Sure, business owners make mistakes too, but when it happens, it's on them. Nowhere to point the finger but at themselves. How about the auto dealerships that were hastily closed in trade for bailouts of the parent corporations? From CNN:
"Treasury made a series of decisions that may have substantially contributed to the accelerated shuttering of thousands of small businesses ... potentially adding tens of thousands of workers to the already lengthy unemployment rolls," said the report, released by the Special Inspector General for the Troubled Asset Relief Program (SIGTARP), Neil Barofsky.
GM and Chrysler were both required to submit restructuring plans to the Treasury's Auto Team in February of 2009, but the plans were rejected because Treasury deemed that the car makers weren't moving to close dealerships at a rate fast enough to keep their businesses viable.
So the auto manufacturers accelerated the process, with the help of bankruptcy laws that let them cancel dealer contracts.
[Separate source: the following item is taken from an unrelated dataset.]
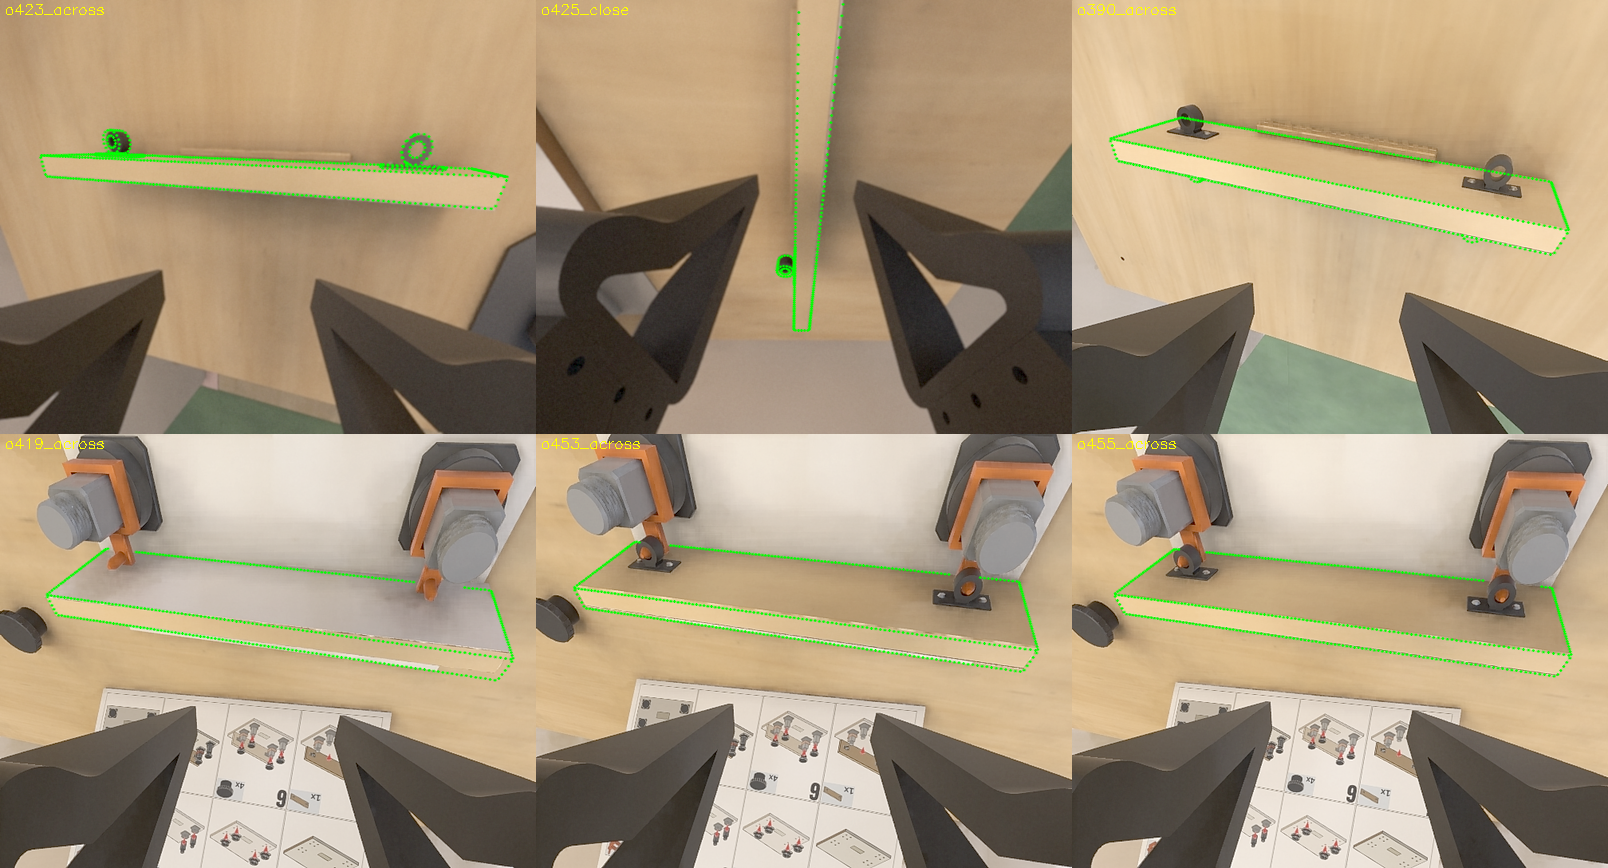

Chrysler terminated 789 dealerships last summer and General Motors announced plans to wind down 1,454 dealerships by October of 2010.
I'm all about the austerity and cost savings, wherever they may be found. Were the dealerships losing money?
Dealerships weren't axed to save money: The audit also found that dealerships weren't axed for the sake of saving money but for "far more amorphous reasons."
"Key members of [Treasury's] Auto Team stated ... that they did not consider cost savings to be a factor in determining the need for dealership closures," the report said.
It would be interesting to learn what those 'amorphous reasons' were. I don't like an amorphous government. It just doesn't breed confidence.
Sure, the automakers made the deal with the devil, and had to take Treasury's terms to get the money. But actions should have some reasons underpinning them.
If the government is acting to save jobs, this was a complete idiot's way of doing it.